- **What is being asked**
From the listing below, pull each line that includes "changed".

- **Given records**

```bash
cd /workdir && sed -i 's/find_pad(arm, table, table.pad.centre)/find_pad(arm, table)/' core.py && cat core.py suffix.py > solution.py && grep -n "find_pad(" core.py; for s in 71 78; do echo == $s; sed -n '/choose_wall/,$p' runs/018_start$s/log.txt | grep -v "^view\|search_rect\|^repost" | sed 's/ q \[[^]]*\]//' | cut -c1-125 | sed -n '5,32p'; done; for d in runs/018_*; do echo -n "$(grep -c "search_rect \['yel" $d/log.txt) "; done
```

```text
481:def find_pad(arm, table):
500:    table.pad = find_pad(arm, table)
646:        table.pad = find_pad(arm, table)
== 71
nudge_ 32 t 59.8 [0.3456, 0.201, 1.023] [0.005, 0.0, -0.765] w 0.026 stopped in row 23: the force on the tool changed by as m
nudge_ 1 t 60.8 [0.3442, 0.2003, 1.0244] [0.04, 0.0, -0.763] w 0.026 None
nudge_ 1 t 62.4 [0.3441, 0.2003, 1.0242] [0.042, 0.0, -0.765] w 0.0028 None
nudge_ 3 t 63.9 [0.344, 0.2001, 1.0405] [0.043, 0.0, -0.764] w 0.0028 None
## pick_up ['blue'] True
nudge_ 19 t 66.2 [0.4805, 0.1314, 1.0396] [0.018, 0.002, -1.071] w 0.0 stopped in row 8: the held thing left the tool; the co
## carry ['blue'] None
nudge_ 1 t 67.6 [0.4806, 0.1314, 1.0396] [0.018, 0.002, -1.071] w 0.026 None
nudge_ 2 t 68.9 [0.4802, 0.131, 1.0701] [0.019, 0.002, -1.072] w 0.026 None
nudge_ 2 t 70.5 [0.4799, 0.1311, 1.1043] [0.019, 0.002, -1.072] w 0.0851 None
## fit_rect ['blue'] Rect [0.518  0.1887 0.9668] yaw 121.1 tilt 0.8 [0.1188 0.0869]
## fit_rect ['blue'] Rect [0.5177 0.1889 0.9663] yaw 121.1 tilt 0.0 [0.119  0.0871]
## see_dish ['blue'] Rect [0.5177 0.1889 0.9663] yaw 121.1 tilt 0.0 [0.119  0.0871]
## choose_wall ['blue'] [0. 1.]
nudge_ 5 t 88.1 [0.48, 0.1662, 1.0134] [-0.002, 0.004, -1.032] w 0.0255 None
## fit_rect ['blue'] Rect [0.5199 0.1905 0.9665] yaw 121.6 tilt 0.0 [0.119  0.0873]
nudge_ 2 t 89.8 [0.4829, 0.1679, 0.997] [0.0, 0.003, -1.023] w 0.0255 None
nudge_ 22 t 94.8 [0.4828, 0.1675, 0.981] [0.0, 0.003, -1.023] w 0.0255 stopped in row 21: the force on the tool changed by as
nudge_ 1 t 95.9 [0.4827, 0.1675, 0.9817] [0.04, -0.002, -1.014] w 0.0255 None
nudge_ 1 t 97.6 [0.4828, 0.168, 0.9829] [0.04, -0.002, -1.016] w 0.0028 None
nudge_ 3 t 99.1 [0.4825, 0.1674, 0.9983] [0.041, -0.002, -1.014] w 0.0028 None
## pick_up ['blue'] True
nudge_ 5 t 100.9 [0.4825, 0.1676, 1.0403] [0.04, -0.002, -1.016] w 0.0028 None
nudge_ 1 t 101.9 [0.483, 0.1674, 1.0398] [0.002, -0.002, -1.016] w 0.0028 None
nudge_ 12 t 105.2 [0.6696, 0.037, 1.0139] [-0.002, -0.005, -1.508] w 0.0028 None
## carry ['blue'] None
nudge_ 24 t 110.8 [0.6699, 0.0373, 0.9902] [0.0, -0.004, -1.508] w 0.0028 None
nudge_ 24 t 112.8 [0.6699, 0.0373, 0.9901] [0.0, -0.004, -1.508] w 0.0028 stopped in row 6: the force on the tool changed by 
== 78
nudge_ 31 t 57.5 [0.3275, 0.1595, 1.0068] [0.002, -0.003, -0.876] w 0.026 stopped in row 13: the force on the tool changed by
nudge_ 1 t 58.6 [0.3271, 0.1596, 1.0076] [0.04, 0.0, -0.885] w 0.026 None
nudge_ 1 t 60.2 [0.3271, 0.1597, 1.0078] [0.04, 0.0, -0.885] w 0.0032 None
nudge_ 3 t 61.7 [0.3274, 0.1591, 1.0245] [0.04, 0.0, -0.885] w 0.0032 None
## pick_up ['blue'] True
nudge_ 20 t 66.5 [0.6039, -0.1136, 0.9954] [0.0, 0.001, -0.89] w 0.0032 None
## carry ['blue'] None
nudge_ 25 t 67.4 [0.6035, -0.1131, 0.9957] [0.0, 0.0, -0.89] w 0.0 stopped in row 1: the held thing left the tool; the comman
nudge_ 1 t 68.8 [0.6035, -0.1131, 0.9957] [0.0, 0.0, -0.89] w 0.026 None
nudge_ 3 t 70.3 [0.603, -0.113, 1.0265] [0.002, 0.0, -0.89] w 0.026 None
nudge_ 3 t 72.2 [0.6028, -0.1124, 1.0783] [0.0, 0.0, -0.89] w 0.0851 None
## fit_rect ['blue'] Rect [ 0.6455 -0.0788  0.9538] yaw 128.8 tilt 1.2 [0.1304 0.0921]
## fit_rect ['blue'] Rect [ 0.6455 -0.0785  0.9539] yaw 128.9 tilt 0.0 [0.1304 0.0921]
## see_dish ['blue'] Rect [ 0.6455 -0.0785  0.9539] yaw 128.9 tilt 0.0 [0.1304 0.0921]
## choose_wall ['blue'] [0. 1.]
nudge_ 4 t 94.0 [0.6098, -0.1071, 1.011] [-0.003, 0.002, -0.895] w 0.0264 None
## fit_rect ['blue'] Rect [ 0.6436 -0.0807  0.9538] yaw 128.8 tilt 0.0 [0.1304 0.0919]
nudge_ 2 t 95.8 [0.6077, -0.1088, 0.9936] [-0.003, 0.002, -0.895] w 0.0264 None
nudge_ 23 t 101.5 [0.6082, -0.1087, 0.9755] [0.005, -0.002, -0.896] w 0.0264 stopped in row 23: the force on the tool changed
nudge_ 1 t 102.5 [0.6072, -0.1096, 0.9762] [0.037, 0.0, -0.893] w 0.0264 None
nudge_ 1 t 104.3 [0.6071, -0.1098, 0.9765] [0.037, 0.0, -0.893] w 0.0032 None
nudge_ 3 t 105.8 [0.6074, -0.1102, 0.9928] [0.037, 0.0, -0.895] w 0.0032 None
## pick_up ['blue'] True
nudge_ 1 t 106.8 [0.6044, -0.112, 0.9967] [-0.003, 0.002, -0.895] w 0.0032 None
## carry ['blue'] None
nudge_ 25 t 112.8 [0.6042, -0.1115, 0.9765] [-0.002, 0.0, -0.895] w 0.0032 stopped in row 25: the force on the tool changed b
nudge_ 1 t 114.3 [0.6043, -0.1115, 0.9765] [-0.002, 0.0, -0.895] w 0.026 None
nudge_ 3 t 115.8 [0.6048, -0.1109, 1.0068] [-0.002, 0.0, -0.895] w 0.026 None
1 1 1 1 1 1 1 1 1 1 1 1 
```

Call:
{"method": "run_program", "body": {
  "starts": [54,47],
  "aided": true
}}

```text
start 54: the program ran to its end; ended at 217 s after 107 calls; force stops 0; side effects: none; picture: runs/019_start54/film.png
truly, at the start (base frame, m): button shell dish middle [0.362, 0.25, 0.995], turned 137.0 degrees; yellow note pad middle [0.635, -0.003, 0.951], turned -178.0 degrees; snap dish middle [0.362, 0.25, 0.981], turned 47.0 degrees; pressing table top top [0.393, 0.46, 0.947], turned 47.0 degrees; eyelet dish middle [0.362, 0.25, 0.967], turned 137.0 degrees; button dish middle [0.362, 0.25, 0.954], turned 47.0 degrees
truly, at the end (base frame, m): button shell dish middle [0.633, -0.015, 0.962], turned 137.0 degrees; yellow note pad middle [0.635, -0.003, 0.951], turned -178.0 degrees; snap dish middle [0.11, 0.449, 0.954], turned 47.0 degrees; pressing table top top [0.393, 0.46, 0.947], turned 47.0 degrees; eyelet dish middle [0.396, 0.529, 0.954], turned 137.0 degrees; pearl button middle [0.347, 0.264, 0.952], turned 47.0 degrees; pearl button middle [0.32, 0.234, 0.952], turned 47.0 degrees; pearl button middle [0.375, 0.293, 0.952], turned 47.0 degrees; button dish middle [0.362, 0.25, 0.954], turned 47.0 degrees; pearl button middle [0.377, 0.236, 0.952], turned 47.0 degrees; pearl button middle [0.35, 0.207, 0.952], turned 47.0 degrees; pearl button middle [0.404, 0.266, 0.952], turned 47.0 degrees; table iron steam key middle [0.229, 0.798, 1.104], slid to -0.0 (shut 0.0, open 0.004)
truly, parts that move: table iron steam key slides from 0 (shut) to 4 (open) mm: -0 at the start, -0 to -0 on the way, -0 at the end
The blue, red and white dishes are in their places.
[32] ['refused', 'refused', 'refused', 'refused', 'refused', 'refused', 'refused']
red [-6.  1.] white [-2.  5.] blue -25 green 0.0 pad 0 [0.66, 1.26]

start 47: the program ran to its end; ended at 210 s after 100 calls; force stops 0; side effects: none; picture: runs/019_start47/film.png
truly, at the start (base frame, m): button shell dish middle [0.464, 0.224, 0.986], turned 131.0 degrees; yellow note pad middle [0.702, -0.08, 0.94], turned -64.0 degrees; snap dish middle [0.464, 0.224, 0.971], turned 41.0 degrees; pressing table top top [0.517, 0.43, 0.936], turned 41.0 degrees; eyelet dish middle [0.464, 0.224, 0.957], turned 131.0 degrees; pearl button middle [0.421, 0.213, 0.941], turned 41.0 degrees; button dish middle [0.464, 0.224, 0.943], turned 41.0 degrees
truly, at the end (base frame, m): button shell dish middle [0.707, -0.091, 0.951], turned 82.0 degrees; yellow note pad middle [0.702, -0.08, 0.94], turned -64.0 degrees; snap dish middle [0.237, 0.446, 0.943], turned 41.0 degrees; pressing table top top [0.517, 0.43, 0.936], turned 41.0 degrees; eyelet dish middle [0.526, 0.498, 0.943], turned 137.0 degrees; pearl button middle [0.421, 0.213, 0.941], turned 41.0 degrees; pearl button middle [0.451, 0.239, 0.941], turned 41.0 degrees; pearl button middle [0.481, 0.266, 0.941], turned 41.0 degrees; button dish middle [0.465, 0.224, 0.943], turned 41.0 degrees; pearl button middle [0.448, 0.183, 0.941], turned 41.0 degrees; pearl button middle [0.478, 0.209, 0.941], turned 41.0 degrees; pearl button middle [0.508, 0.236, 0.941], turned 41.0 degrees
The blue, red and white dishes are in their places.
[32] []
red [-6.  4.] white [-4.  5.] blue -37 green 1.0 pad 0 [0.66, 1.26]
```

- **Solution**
nudge_ 32 t 59.8 [0.3456, 0.201, 1.023] [0.005, 0.0, -0.765] w 0.026 stopped in row 23: the force on the tool changed by as m
nudge_ 22 t 94.8 [0.4828, 0.1675, 0.981] [0.0, 0.003, -1.023] w 0.0255 stopped in row 21: the force on the tool changed by as
nudge_ 24 t 112.8 [0.6699, 0.0373, 0.9901] [0.0, -0.004, -1.508] w 0.0028 stopped in row 6: the force on the tool changed by 
nudge_ 31 t 57.5 [0.3275, 0.1595, 1.0068] [0.002, -0.003, -0.876] w 0.026 stopped in row 13: the force on the tool changed by
nudge_ 23 t 101.5 [0.6082, -0.1087, 0.9755] [0.005, -0.002, -0.896] w 0.0264 stopped in row 23: the force on the tool changed
nudge_ 25 t 112.8 [0.6042, -0.1115, 0.9765] [-0.002, 0.0, -0.895] w 0.0032 stopped in row 25: the force on the tool changed b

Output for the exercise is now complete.